SinarHarapan.id – Putusan Majelis Hakim Pengadilan Negeri Makassar yang menjatuhkan hukuman tujuh bulan penjara kepada empat aktivis politik asal Sorong kembali memantik sorotan atas praktik pembatasan kebebasan berekspresi di Tanah Papua. Amnesty International Indonesia menilai vonis tersebut mengulang pola kriminalisasi terhadap warga yang menyampaikan pendapatnya secara damai.
Deputi Direktur Amnesty International Indonesia, Wirya Adiwena, menyebut langkah hukum itu “mempertegas bagaimana ekspresi politik damai di Papua kerap dijawab dengan kriminalisasi.” Keempat aktivis tersebut, Abraham Goram Gaman, Piter Robaha, Nikson Mai, dan Maksi Sangkek—dituduh melakukan makar setelah mendatangi sejumlah kantor pemerintahan di Sorong untuk mengantarkan surat berisi aspirasi dan klaim politik.
Menurut Amnesty, tindakan itu tidak mengandung kekerasan dan berada dalam koridor kebebasan berekspresi yang dijamin Konstitusi. Pasal 28E Undang-Undang Dasar 1945, serta Kovenan Internasional tentang Hak-Hak Sipil dan Politik (ICCPR), yang telah diratifikasi Indonesia, menjamin hak warga untuk menyampaikan pendapat secara damai.

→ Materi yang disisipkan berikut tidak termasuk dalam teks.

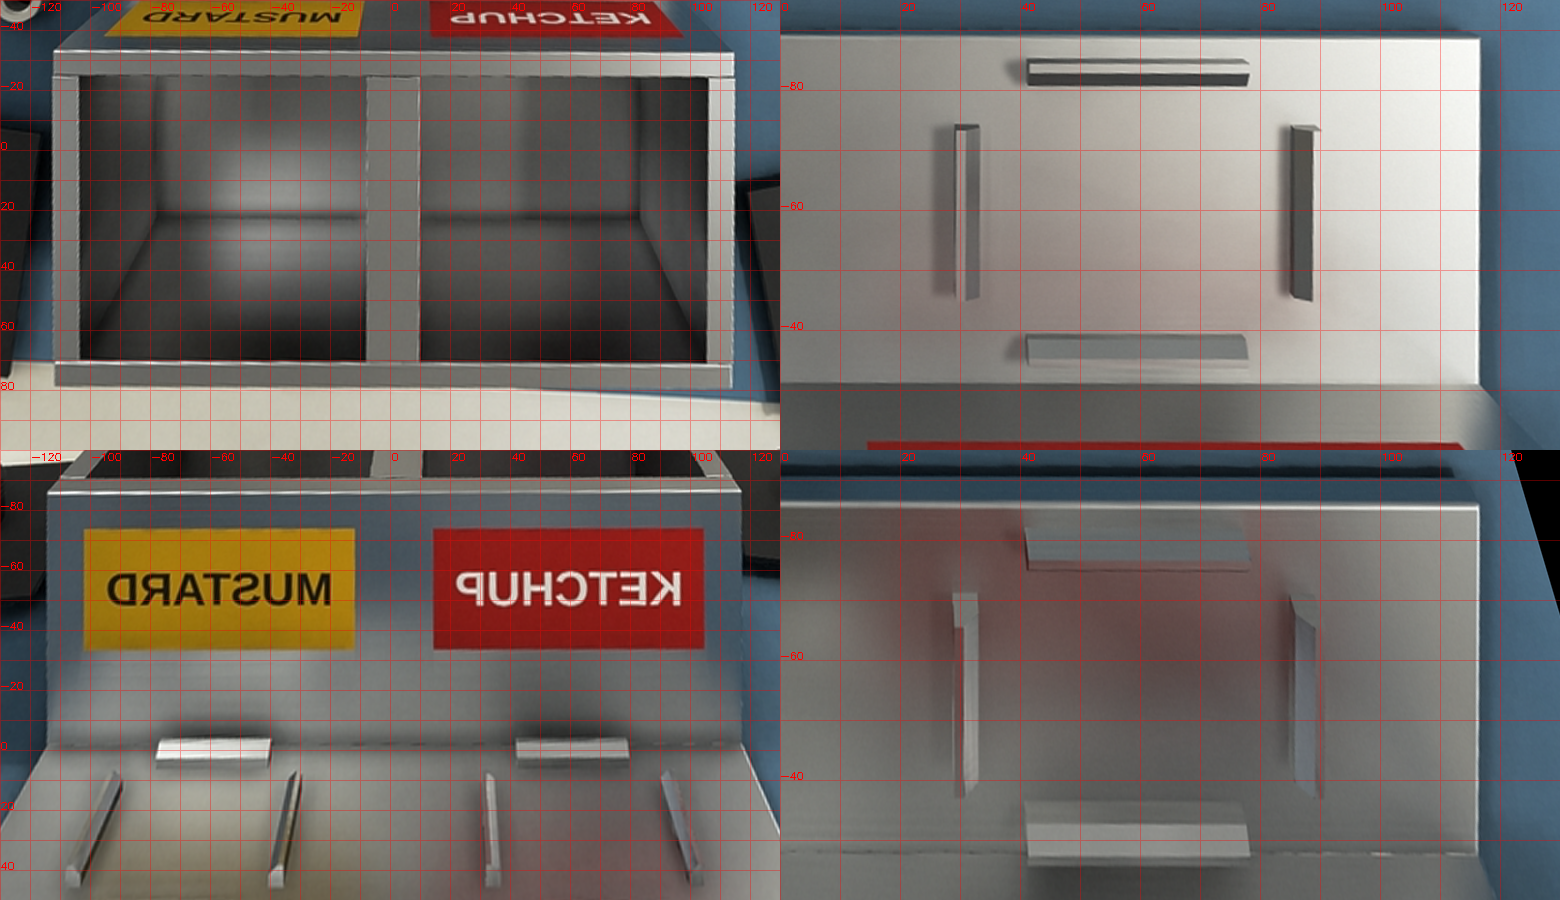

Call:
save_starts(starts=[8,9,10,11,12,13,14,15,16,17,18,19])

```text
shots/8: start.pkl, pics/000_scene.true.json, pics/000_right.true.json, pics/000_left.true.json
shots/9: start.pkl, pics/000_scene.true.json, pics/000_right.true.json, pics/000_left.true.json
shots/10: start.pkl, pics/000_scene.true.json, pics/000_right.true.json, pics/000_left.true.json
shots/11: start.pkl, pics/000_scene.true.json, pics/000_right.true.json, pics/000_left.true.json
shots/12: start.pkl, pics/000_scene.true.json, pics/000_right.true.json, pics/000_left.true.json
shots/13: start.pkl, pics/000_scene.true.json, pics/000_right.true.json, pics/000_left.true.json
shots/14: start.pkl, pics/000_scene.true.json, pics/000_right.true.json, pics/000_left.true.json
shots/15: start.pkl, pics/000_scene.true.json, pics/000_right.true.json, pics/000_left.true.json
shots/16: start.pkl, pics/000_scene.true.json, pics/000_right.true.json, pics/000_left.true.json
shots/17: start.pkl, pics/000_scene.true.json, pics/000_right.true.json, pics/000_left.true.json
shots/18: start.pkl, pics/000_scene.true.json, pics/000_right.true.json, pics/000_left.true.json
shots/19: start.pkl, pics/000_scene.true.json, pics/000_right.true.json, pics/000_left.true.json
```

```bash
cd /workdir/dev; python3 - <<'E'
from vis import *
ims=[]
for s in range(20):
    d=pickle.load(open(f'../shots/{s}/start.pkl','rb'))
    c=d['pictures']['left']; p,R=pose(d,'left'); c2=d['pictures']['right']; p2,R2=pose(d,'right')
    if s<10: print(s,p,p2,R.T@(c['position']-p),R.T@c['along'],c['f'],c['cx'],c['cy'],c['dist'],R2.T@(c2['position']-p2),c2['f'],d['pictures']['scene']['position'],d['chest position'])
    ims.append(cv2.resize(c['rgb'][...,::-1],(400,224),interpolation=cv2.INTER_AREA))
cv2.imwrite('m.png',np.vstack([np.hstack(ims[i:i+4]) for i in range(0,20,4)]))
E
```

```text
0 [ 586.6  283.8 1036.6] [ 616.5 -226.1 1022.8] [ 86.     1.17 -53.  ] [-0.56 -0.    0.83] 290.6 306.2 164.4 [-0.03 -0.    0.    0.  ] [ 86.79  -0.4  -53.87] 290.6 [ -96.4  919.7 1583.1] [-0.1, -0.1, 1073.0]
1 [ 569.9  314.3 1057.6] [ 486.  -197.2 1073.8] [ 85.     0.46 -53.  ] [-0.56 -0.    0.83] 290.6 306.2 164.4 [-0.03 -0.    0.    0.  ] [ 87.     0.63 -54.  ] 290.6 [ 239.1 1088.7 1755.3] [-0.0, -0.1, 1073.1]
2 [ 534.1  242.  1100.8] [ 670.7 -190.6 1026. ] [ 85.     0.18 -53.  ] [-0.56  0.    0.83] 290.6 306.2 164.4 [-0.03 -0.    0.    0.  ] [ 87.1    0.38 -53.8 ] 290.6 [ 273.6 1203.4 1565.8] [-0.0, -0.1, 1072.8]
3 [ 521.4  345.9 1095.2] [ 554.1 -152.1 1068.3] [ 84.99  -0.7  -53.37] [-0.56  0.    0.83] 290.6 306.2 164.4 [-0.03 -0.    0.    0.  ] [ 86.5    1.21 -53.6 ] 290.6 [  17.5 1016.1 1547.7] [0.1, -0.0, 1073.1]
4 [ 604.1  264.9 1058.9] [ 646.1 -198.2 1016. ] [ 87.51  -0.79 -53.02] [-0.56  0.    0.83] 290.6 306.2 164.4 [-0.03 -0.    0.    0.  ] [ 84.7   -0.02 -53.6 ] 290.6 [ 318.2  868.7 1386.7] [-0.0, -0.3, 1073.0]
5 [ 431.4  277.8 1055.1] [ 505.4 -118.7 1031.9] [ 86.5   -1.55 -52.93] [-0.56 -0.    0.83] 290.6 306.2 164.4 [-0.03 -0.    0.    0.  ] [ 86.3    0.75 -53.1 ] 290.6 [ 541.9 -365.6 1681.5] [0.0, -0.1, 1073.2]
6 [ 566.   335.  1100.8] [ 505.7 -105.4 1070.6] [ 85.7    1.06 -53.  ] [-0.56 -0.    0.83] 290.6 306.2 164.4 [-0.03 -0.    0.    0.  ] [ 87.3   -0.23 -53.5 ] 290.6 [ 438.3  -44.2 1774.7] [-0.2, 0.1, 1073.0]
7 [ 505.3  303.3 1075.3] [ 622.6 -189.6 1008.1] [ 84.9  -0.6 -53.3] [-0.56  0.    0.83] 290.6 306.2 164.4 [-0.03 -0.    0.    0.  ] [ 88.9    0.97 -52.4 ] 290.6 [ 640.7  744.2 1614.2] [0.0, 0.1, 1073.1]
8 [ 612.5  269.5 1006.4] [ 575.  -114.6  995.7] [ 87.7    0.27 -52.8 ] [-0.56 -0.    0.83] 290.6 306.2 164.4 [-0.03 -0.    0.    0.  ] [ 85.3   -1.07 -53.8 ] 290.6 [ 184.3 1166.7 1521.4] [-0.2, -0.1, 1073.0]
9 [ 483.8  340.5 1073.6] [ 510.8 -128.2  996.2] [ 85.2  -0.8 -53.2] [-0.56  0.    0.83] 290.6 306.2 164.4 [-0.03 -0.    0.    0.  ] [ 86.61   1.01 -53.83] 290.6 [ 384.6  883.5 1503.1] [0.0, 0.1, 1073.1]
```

“Pengadilan seharusnya menjadi tempat terakhir mencari keadilan berbasis HAM, bukan alat membatasi suara politik orang asli Papua,” ujar Wirya. Ia menilai penggunaan pasal makar dalam kasus ini merupakan bentuk perluasan tafsir terhadap perbuatan yang sebenarnya tidak memenuhi unsur “kejahatan terhadap keamanan negara.”
Vonis dan Dakwaan
Putusan dibacakan pada 19 November 2025. Sebelumnya, jaksa menuntut hukuman delapan bulan penjara serta biaya perkara Rp 5.000. Mereka menilai para aktivis bersalah melakukan makar sebagaimana diatur dalam Pasal 106 jo. Pasal 55 Ayat (1) ke-1 KUHP.
Akar perkara bermula pada 14 April 2025 ketika keempatnya mendatangi sejumlah kantor pejabat di Sorong—mulai dari Kantor Wali Kota, Kantor Gubernur Papua Barat Daya, Majelis Rakyat Papua, hingga Polda dan Polresta. Mereka membawa surat dari Presiden Negara Federasi Republik Papua Barat (NFRPB), Forkorus Yaboisembut, berisi pernyataan politik serta ajakan perundingan damai kepada Presiden Republik Indonesia.
Polisi kemudian menangkap mereka pada 28 April, menyita sejumlah dokumen organisasi, serta pakaian dinas yang disebut menyerupai atribut aparat keamanan. Meski tempat kejadian perkara berada di Sorong, proses persidangan dipindahkan ke Makassar sejak Agustus tanpa alasan resmi yang dijelaskan secara detail. Keluarga dan warga sempat memprotes pemindahan tersebut.
Kontradiksi Kebijakan
Amnesty menilai vonis ini tidak sejalan dengan pemberian amnesti Presiden kepada enam tahanan politik kasus serupa pada Agustus lalu. “Inkonsistensi negara dalam menghadapi ekspresi politik damai hanya memperlihatkan rapuhnya penghormatan terhadap HAM,” kata Wirya.
Organisasi itu menegaskan tidak mengambil posisi atas status politik daerah mana pun di Indonesia, termasuk Papua. Namun, mereka menyoroti bahwa ekspresi politik tanpa kekerasan merupakan hak yang harus dijamin sepenuhnya.
Seruan Pembebasan Tanpa Syarat
Amnesty mendesak pemerintah segera membebaskan keempat aktivis tersebut tanpa syarat. Menghukum warganya karena menyampaikan pendapat secara damai, menurut Wirya, hanya akan memperlebar jarak antara masyarakat Papua dan negara, serta menghambat upaya penyelesaian konflik secara damai.
“Tidak ada satu pun warga negara, termasuk orang asli Papua, yang boleh dipidana karena mengemukakan aspirasi politiknya,” ujarnya.